Blowback, Detainee-Style: The Plight of American Prisoners in Iran
By Karen J. Greenberg
TomDispatch.com

Monday 18 June 2007

For Americans, it should be startling to see the word "detainee" suddenly appear in a different country, on a different continent, and referring not to alleged jihadi terrorists but to a group of Americans. After all, "detainee" is the word the Bush administration coined to deal with suspected terrorist captives who, they argued, should be subjected to extra-legal treatment as part of the Global War on Terrorism. Now, that terminology is, as critics long predicted might happen, being turned against American citizens. I am referring to the current detention of Americans in Iran.

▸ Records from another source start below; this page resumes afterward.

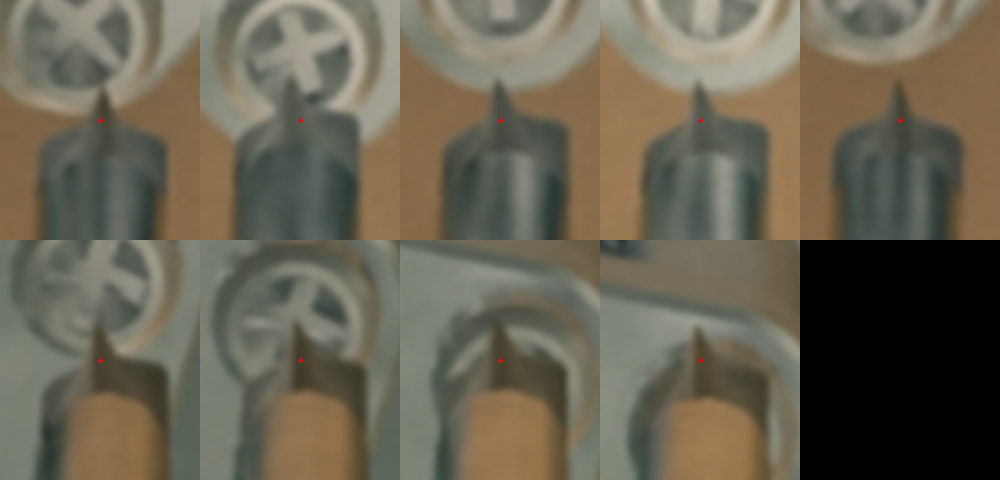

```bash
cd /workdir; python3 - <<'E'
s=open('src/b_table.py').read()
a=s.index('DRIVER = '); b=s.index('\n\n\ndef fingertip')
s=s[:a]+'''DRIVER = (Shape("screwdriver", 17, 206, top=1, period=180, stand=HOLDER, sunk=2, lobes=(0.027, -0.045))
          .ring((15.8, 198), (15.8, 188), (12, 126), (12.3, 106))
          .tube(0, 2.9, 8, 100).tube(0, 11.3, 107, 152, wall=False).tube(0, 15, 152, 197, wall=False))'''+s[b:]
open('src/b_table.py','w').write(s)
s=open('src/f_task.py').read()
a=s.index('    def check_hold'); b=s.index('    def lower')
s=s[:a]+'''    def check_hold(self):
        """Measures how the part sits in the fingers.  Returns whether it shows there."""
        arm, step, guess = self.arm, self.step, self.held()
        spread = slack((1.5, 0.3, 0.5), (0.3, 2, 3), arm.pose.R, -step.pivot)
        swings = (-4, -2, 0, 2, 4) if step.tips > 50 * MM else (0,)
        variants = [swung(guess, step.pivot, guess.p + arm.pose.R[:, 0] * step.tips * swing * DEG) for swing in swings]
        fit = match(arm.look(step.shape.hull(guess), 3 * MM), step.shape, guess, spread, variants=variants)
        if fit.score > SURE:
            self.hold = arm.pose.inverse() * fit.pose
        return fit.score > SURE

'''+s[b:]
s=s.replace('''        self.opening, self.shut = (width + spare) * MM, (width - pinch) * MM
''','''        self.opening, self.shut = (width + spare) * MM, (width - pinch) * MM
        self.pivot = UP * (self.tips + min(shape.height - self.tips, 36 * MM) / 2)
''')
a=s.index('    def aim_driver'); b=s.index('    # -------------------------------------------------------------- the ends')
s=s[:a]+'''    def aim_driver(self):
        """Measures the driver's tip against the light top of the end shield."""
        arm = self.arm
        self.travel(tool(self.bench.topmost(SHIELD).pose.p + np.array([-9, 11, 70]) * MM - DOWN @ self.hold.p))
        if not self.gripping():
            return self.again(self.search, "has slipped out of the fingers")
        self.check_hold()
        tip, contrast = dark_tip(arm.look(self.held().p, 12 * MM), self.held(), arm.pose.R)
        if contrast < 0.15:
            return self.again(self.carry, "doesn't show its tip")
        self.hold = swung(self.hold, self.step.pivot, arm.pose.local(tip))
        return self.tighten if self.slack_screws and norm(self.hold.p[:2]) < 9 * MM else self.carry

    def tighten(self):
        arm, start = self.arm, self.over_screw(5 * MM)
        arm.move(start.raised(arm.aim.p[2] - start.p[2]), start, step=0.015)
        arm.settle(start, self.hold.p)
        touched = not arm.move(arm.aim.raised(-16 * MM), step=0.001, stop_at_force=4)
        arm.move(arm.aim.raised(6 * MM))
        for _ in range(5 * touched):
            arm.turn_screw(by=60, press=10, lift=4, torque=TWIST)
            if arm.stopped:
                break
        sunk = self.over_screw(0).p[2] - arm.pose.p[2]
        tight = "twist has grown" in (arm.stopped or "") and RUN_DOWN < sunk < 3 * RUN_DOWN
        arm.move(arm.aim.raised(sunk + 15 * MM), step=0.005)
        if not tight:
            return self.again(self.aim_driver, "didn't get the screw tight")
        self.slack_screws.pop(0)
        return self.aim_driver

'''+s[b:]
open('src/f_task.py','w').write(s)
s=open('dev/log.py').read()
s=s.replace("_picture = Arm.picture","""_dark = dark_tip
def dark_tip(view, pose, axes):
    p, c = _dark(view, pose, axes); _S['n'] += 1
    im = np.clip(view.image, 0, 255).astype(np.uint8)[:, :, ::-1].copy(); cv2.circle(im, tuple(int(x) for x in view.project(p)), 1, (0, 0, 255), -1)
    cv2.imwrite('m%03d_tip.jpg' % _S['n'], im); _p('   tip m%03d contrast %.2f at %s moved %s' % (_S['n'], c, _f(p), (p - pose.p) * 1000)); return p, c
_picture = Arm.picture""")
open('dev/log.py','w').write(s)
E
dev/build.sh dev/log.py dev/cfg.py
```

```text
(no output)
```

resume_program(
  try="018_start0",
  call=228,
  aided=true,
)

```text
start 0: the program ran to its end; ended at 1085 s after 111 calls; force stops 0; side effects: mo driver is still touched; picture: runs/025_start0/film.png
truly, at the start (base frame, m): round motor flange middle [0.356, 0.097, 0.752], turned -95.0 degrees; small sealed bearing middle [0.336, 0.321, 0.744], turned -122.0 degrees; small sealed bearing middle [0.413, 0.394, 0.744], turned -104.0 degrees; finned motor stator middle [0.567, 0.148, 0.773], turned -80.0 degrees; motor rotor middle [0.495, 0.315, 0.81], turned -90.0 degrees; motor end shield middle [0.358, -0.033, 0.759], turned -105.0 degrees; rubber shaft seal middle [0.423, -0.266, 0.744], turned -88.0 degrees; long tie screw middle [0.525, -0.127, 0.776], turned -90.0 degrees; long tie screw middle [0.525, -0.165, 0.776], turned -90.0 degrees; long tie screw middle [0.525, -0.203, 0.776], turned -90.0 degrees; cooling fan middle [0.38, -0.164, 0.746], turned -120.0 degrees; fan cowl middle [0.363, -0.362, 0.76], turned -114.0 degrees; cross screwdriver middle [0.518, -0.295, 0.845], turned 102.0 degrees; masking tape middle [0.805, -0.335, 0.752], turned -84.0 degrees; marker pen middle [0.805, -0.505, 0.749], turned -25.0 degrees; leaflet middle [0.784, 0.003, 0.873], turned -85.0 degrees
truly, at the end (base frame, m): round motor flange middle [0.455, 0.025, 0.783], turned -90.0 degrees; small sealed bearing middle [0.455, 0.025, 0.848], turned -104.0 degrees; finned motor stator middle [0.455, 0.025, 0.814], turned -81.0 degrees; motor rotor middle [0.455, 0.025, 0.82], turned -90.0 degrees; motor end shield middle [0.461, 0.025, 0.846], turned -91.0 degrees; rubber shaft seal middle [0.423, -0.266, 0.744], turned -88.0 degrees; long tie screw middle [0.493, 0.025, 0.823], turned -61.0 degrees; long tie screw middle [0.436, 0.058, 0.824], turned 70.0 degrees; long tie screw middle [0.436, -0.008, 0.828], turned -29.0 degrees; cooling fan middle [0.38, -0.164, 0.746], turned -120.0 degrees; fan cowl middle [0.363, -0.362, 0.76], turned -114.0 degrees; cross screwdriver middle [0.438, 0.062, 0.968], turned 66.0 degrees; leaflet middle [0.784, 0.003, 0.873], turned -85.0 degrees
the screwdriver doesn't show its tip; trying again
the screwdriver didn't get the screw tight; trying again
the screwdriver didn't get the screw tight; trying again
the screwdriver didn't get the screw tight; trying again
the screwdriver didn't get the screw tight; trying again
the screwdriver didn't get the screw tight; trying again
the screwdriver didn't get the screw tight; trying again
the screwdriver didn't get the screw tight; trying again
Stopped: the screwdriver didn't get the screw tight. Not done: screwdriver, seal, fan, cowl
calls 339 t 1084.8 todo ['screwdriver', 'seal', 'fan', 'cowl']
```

President Mahmoud Ahmadinejad's government currently holds in custody Haleh Esfandiari, Kian Tajbakhsh, Parnaz Azima, and Ali Shakeri, Iranian-American scholars and activists accused of being spies and/or employees of the U.S. government intent on fomenting dissent and disruption within Iran. (A fifth American, Robert Levinson, a former FBI agent engaged in business of an unknown nature in Iran, disappeared on March 8th.) The four are apparently behind bars at Tehran's Evin prison, notorious for its special wing for political prisoners and, among human rights activists, for being the location of the lethal beating of a Canadian-Iranian journalist in 2003. Evin and other Iranian prisons are cited by Human Rights Watch for frequent torture and mistreatment of arrested Iranian dissidents.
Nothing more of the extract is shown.